И Бекшеев кивнул, благодаря за выдержку. Сам к окну отвернулся, чтобы лица не видеть.
- Он тогда притих навроде как. Я ему и сказала, что, мол, надобно тебе в церковь сходить. Помолиться. И у батюшки благословения испросить. Тогда-то, глядишь, и наладилось бы… хорошо бы еще в паломничество, по святым местам… я и икону купила. Заступницы… благословенную. Пять рубликов отдала!
Это она сказала уже с гордостью.
- Гришка и попритих… я уж и радоваться стала, что за ум взялся. Грехи мои тяжкие…
- Не взялся? – подал голос Тихоня и тут же склонился над листом.

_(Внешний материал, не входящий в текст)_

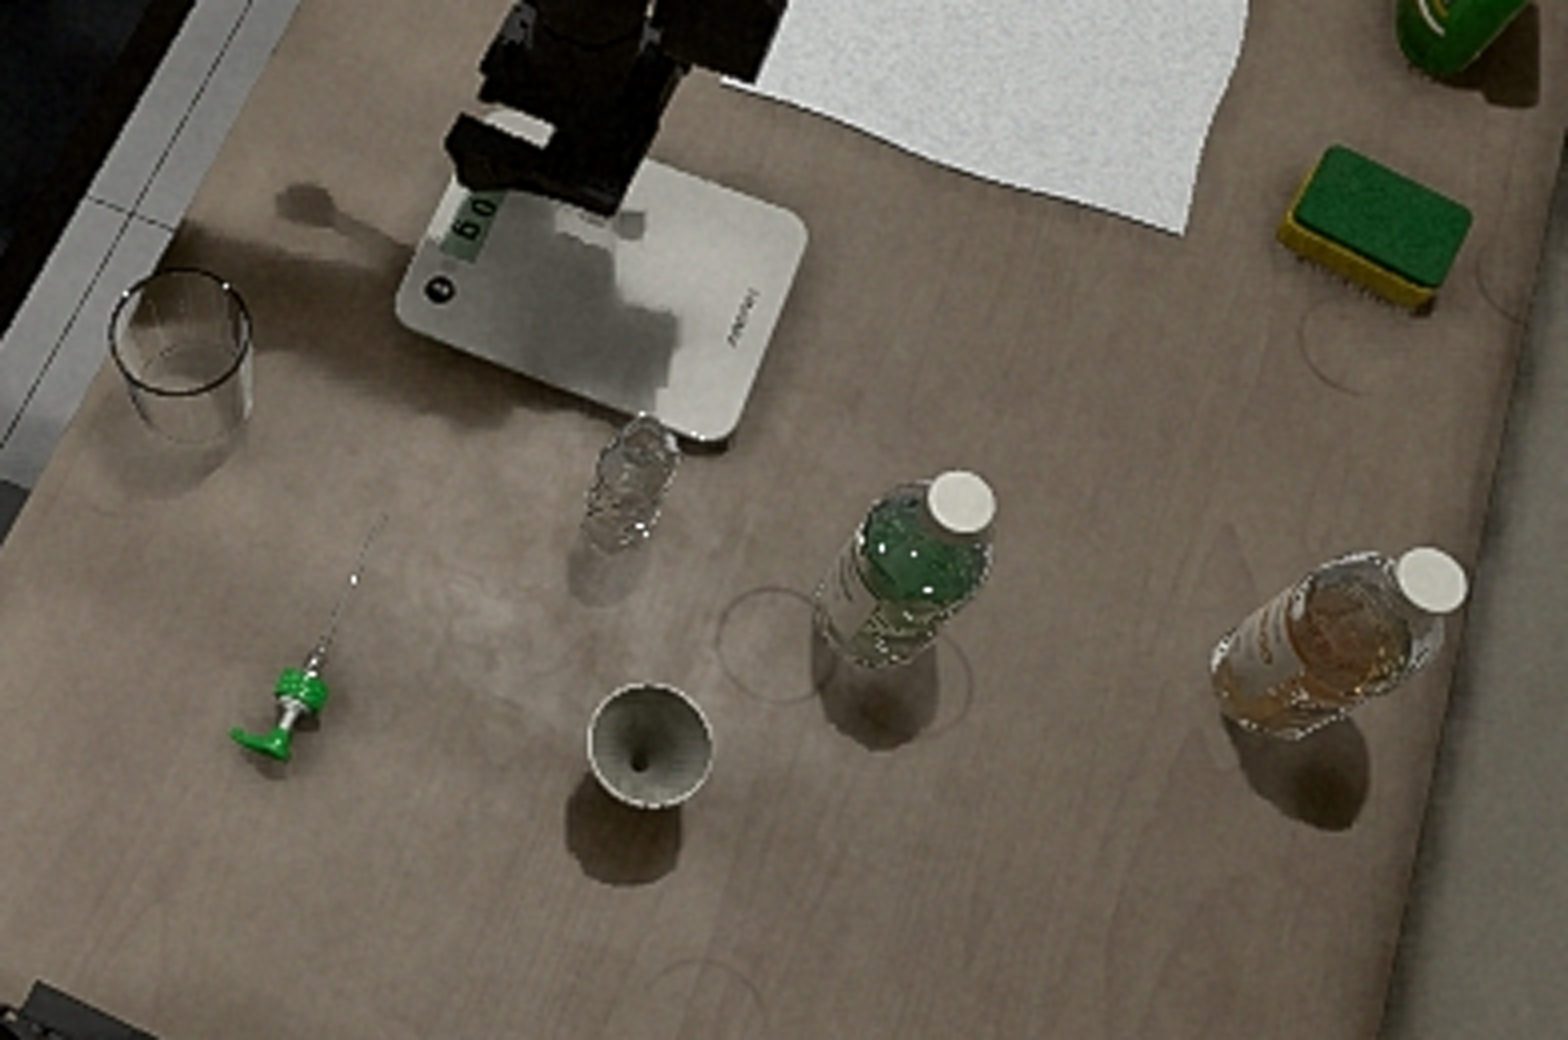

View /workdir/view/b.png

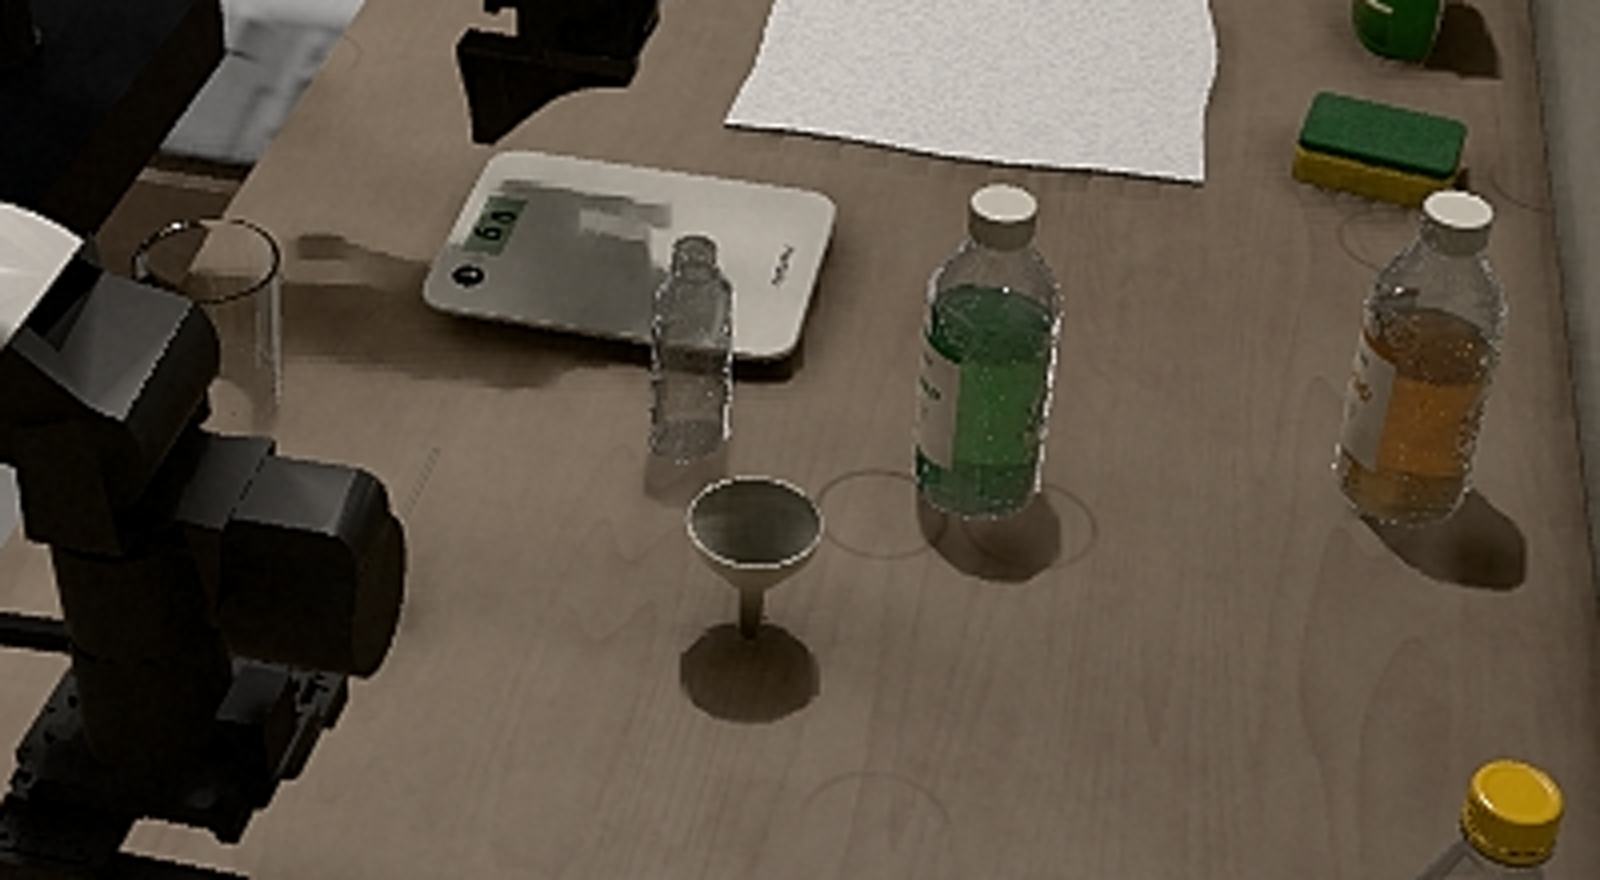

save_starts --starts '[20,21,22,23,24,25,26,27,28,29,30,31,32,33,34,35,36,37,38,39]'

- Явился одного дня и сказал, что, мол, тепериче тут жить будет. Что хата отцова и он на нее права имеет. А я, ежели не согласная, могу идти, куда глаза глядят. А куда мне идти-то? Я даже обрадовалась-то. Одной тяжко. Хозяйство. И забор править надо. И крышу перекрыть, а то старая уже, вона, стропила темные, того и гляди загниют. Дерева подрезать, белить, - она с превеликой сосредоточенностью перечисляла дела, требовавшие непременного участия сына.
Только не помог.
Жить стал.
Мать выкинул на кухню, занявши большую комнату сам. Работать не работал. А бить… бить можно не только жену, которая к тому времени вовсе говорить перестала.